Both Euro bonds and Euro credit (Euro currency) financing have their advantages and disadvantages. For a given company, under specific circumstances, one method of financing may be preferred to the other. The major differences are:
1. Cost of borrowing
Euro bonds are issued in both fixed rate and floating rate forms. Fixed rate bonds are an attractive exposure management tool since the known long-term currency inflows can be offset by the known long-term outflows in the same currency. In contrast, Euro currency loans carry variable rates.
2. Maturity
Euro bonds have longer maturities while the period of borrowing in the Euro currency market has tended to lengthen over time.
3. Size of the issue
Earlier, the funds available for lending at any time have been much more in the inter-bank market than in the bond market.

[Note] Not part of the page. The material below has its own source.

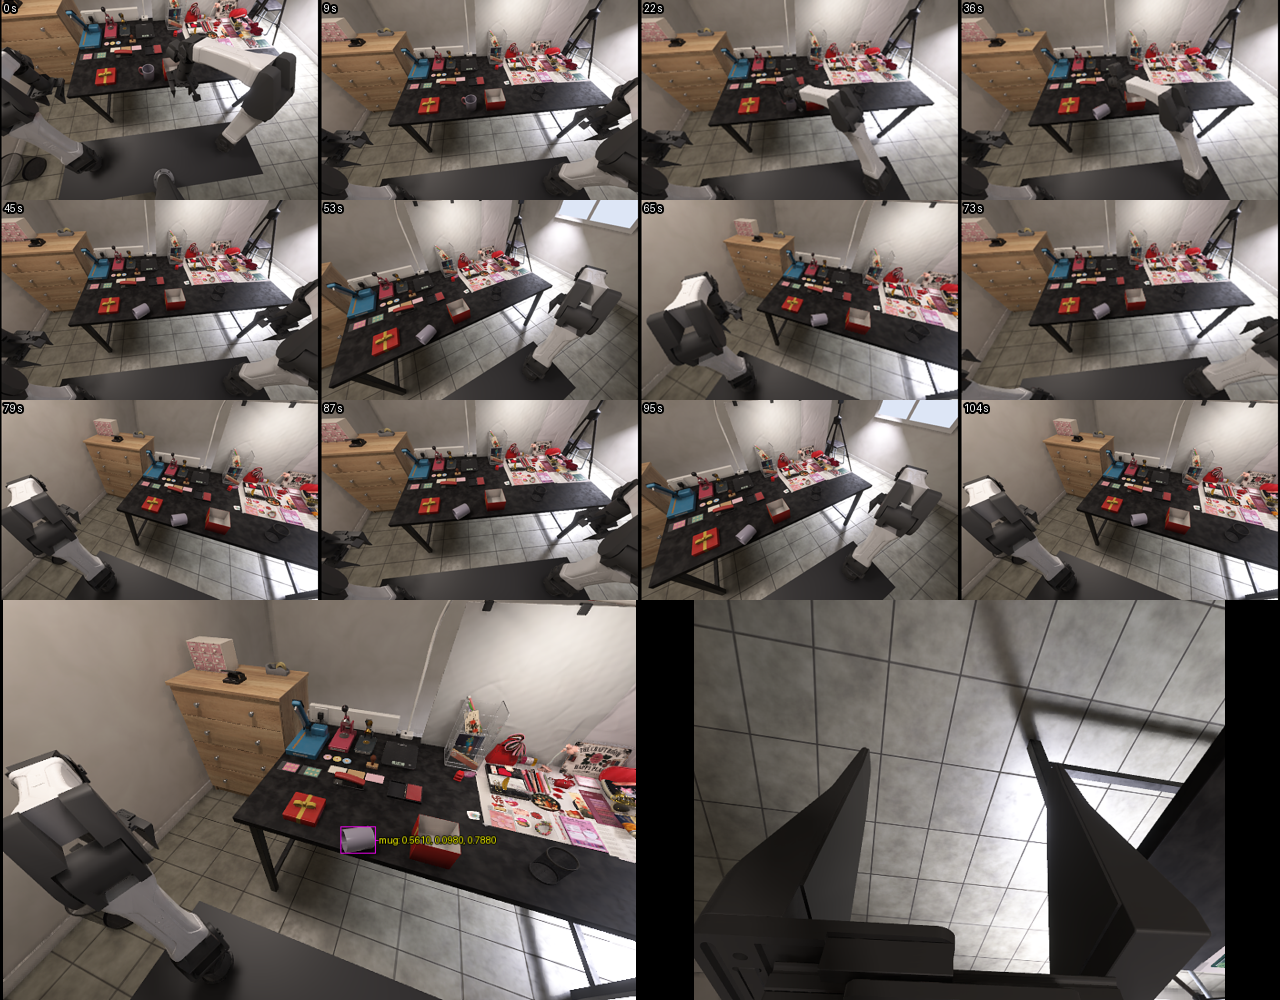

But of late, this situation does not hold true. Moreover, although in the past the flotation costs of a Euro currency loan have been much lower than a Euro bond (about 0.5 % of the total loan amount versus about 2.25 % of the face value of a Euro bond issue), compensation has worked to lower Euro bond flotation costs.
4. Flexibility
In a Euro bond issue, the funds must be drawn in one sum on a fixed date and repaid according to a fixed schedule, unless the borrower pays a substantial prepayment penalty. By contrast, the drawdown in a floating rate loan can be staggered to suit the borrower’s needs and can be repaid in whole or in part at any time, often without penalty. Moreover, a Euro currency loan with a multi-currency clause enables the borrower to switch currencies on any roll-over date, whereas switching the denomination of a Euro bond from currency A to currency B would require a costly, combined, refunding and reissuing operation.
5. Speed
Funds can be raised by a known borrower very quickly in the Euro currency market. Often, a period of two to three weeks should suffice. A Euro bond financing generally takes more time, though the difference is becoming less significant.